Le député de Meurthe-et-Moselle Dominique Potier a présenté son rapport d'évaluation et de révision du plan Ecophyto intitulé : « Pesticides et agro-écologie – Les champs du possible » [1]. Résultat de six mois de rencontres et visites sur le terrain, dont un passage à La Réunion, le rapport se veut volontaire et a pour objectif d’inspirer une nouvelle version du plan Ecophyto afin de réduire concrètement l’utilisation des produits phytosanitaires en France d’ici 2025.

Lancé en 2008 dans la cadre du Grenelle de l’Environnement[2], le plan Ecophyto vise  à réduire de moitié le recours aux pesticides dans l'agriculture d’ici 2018. Faisant notamment suite au rapport de l’Inserm relatif aux effets des pesticides sur la santé [3], le Premier ministre Manuel Valls a confié au député Potier une mission d’évaluation du plan Ecophyto, afin de proposer de nouvelles orientations.

Force est de constater qu’à mi-parcours du plan, les résultats ne sont pas à la hauteur des attentes initiales.

Les outre-mer, « avant-garde de l’agroécologie tropicale »

Le rapport prend acte de nouvelles pratiques tant chez les producteurs que chez les consommateurs et propose 68 recommandations pour élaborer une version 2 du plan Ecophyto. Objectif affiché : donner un nouvel élan à la politique de maîtrise des produits phytosanitaires dans une dynamique agroécologique.

Deux recommandations concernent plus particulièrement le rôle–pilote des outre-mer, qui placent la France, selon le rapport, « à l’avant-garde en matière d’agroécologie en zone tropicale et insulaire ». Disposant d’une « longue tradition de coopération scientifique mettant en jeu partenaires et questions de recherche de la métropole et des outre-mer dans les différentes régions du monde », des établissements comme le Cirad pourraient utilement, de part leur expérience déjà acquise, contribuer à la mise au point de « méthodes innovantes, adaptables, évolutives » destinées à être diffusées.

Lors de leur visite en novembre dernier, le député Potier accompagné du directeur de la Direction Générale de l’Alimentation (DGAL), Patrick Dehaumont avaient fait le point sur le programme Réunion à l’éclairage des  différents acteurs locaux et pris connaissance sur le terrain des principaux projets en cours.

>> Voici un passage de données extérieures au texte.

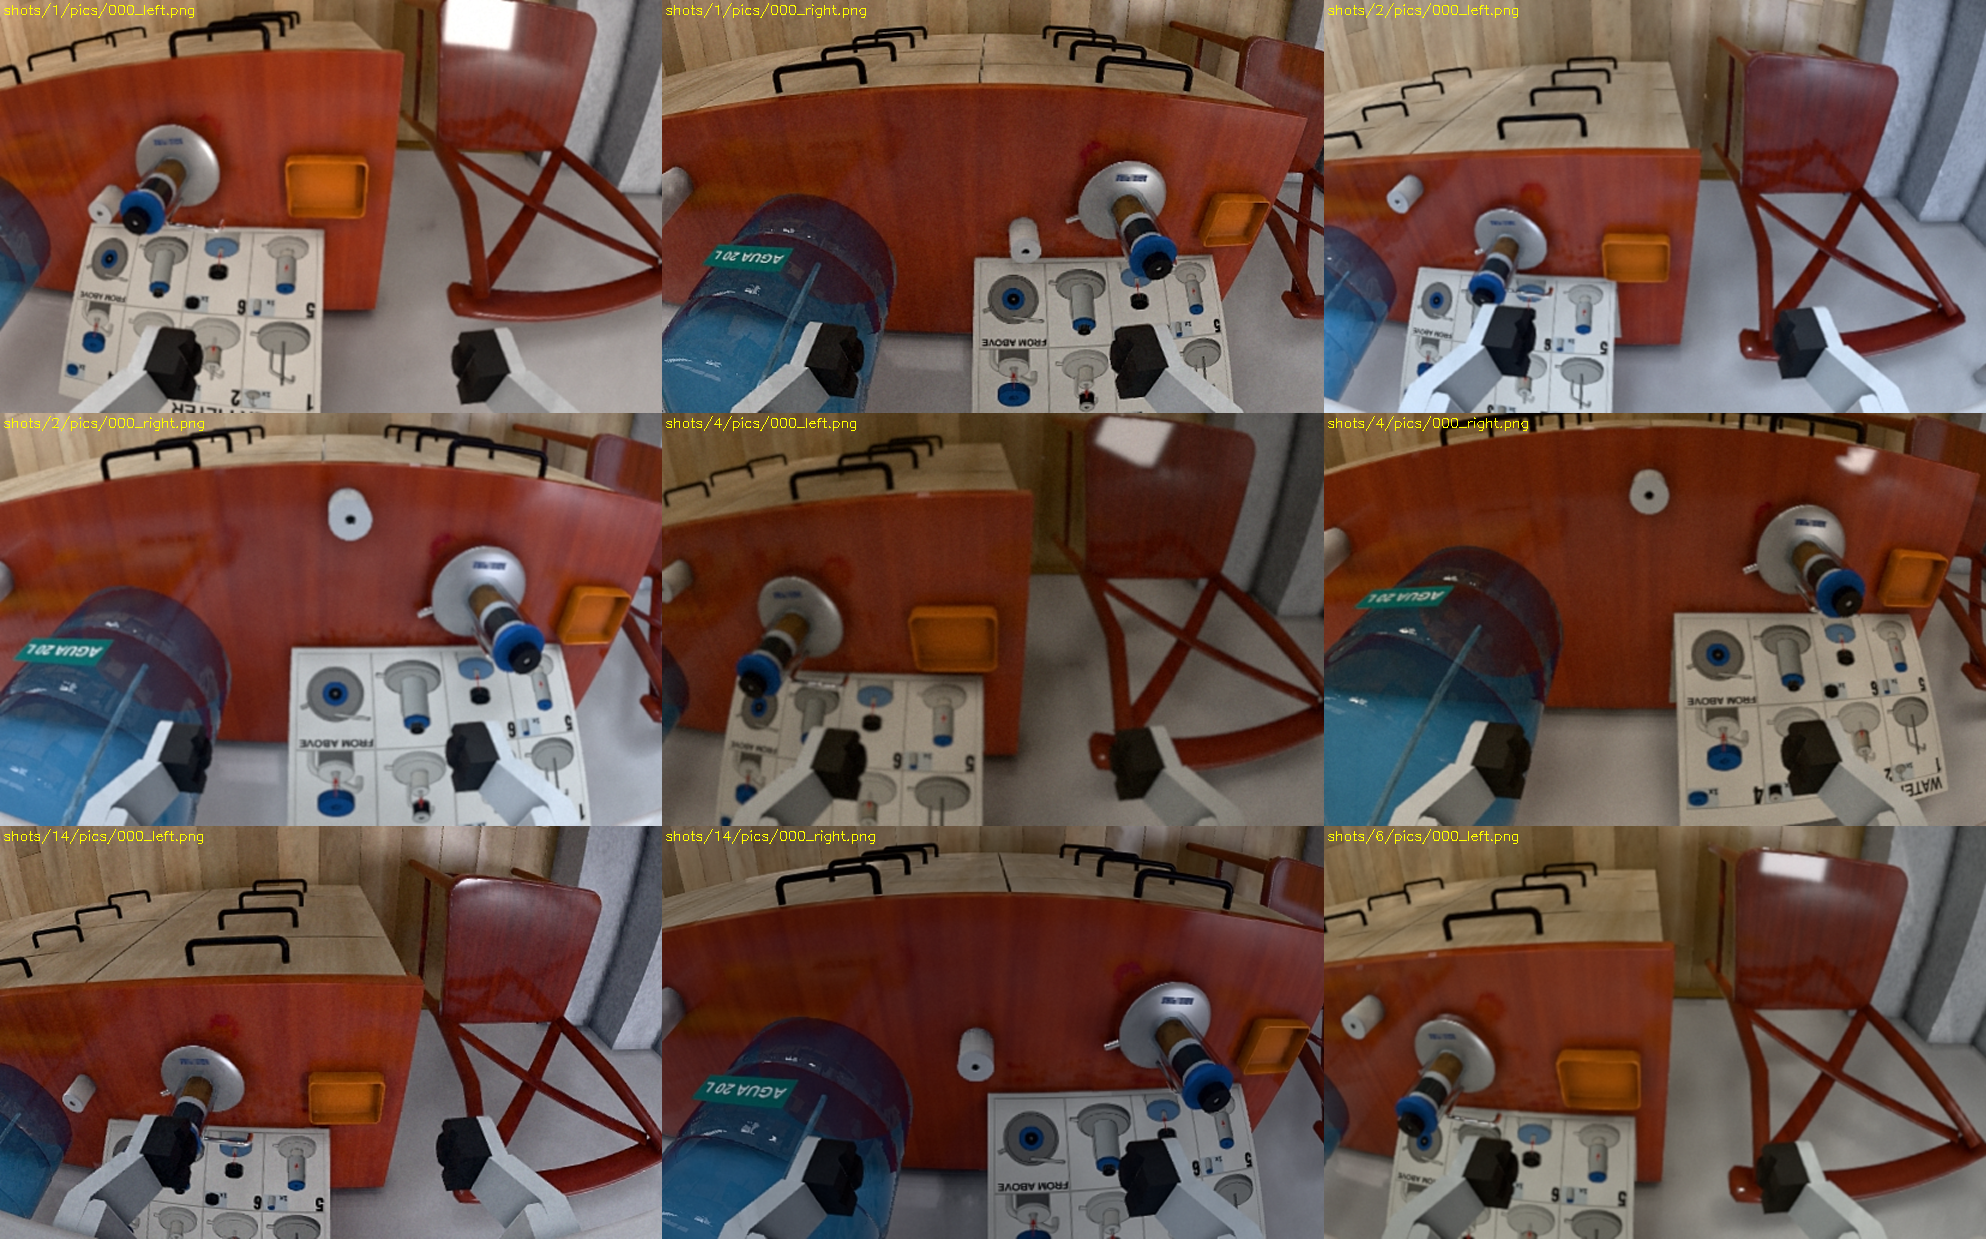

Ainsi, lors de l’étape au Pôle de Protection des Plantes de Saint-Pierre, nos équipes ont pu interroger les députés Dominique Potier et Jean-Jacques Vlody sur le rôle-clé que La Réunion pourrait jouer dans l’émergence et l’appropriation de techniques innovantes en matière d’agroécologie.

S’affranchir des contraintes phytosanitaires en zone tropicale

La mission recommande d’accorder une priorité aux outre-mer dans la « mise en œuvre d’un plan de résorption des impasses phytosanitaires ». Les producteurs de cultures spécialisées, en particulier fruits et légumes, manquent souvent de solutions techniques homologuées pour protéger leurs cultures des principaux bioagresseurs. Ces contraintes phytosanitaires mettent ainsi en péril de nombreuses productions et filières, et constitue sans nul doute un frein à leur développement économique, notamment dans les outre-mer français. Le rapport préconise donc, entre autres, « la mise en place d’une procédure simplifiée pour l’homologation rapide des méthodes alternatives » à la lutte chimique, sécurisée et adaptée au contexte ultramarin.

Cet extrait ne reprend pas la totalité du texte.